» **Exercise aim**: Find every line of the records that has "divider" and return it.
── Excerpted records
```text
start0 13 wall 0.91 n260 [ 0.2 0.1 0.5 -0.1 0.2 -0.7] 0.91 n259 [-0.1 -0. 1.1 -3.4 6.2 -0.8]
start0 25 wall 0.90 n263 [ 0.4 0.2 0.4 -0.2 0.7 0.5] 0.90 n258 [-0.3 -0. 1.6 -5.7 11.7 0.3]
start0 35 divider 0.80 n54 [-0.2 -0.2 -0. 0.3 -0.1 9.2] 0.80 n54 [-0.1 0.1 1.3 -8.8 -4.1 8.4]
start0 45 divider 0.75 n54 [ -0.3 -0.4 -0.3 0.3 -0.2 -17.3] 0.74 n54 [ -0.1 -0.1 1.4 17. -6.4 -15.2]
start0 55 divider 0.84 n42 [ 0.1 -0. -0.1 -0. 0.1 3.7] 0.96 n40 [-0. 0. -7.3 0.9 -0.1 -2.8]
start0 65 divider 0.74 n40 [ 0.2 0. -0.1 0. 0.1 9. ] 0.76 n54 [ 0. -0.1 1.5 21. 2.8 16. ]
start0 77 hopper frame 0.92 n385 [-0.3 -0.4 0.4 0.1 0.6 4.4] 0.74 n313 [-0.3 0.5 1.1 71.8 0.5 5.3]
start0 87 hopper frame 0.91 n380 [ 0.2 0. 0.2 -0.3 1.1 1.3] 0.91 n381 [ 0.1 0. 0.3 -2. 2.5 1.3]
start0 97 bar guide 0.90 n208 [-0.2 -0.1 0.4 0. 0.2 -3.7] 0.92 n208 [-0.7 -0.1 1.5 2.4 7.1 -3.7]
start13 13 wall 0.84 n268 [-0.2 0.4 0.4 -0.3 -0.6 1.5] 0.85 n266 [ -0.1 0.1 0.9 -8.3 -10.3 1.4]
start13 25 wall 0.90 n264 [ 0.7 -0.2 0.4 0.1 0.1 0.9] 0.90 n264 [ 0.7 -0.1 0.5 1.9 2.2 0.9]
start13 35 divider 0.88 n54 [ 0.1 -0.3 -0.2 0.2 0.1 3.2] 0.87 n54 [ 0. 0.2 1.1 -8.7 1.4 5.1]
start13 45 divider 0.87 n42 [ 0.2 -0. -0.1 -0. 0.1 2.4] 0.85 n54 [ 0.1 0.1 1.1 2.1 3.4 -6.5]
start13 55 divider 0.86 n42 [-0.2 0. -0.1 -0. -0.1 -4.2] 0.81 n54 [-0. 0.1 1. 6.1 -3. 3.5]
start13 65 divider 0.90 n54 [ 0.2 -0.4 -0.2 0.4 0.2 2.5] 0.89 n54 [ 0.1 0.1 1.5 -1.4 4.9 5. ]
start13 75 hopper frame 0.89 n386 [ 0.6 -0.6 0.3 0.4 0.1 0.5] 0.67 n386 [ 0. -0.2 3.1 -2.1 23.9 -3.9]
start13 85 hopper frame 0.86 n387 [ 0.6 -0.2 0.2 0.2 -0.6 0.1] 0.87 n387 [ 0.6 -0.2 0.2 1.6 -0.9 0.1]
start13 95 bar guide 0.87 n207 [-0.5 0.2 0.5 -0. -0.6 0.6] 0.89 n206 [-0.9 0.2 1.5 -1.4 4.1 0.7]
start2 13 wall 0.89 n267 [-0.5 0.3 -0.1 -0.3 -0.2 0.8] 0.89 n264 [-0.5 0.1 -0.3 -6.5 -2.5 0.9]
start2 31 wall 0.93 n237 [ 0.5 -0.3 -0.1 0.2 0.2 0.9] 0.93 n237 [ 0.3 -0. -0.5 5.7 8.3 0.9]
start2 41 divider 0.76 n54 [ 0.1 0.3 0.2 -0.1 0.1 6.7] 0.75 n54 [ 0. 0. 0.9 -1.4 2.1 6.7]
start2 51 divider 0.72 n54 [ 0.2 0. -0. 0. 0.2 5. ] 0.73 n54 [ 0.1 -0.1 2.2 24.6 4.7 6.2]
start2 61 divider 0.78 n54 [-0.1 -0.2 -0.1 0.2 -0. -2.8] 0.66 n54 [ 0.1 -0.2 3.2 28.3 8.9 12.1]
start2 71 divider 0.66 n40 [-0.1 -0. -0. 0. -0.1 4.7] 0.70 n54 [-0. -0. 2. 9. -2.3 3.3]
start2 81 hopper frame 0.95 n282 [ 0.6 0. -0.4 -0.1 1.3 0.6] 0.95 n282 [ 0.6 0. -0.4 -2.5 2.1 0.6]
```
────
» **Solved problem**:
start0 35 divider 0.80 n54 [-0.2 -0.2 -0. 0.3 -0.1 9.2] 0.80 n54 [-0.1 0.1 1.3 -8.8 -4.1 8.4]
start0 45 divider 0.75 n54 [ -0.3 -0.4 -0.3 0.3 -0.2 -17.3] 0.74 n54 [ -0.1 -0.1 1.4 17. -6.4 -15.2]
start0 55 divider 0.84 n42 [ 0.1 -0. -0.1 -0. 0.1 3.7] 0.96 n40 [-0. 0. -7.3 0.9 -0.1 -2.8]
start0 65 divider 0.74 n40 [ 0.2 0. -0.1 0. 0.1 9. ] 0.76 n54 [ 0. -0.1 1.5 21. 2.8 16. ]
start13 35 divider 0.88 n54 [ 0.1 -0.3 -0.2 0.2 0.1 3.2] 0.87 n54 [ 0. 0.2 1.1 -8.7 1.4 5.1]
start13 45 divider 0.87 n42 [ 0.2 -0. -0.1 -0. 0.1 2.4] 0.85 n54 [ 0.1 0.1 1.1 2.1 3.4 -6.5]
start13 55 divider 0.86 n42 [-0.2 0. -0.1 -0. -0.1 -4.2] 0.81 n54 [-0. 0.1 1. 6.1 -3. 3.5]
start13 65 divider 0.90 n54 [ 0.2 -0.4 -0.2 0.4 0.2 2.5] 0.89 n54 [ 0.1 0.1 1.5 -1.4 4.9 5. ]
start2 41 divider 0.76 n54 [ 0.1 0.3 0.2 -0.1 0.1 6.7] 0.75 n54 [ 0. 0. 0.9 -1.4 2.1 6.7]
start2 51 divider 0.72 n54 [ 0.2 0. -0. 0. 0.2 5. ] 0.73 n54 [ 0.1 -0.1 2.2 24.6 4.7 6.2]
start2 61 divider 0.78 n54 [-0.1 -0.2 -0.1 0.2 -0. -2.8] 0.66 n54 [ 0.1 -0.2 3.2 28.3 8.9 12.1]
start2 71 divider 0.66 n40 [-0.1 -0. -0. 0. -0.1 4.7] 0.70 n54 [-0. -0. 2. 9. -2.3 3.3]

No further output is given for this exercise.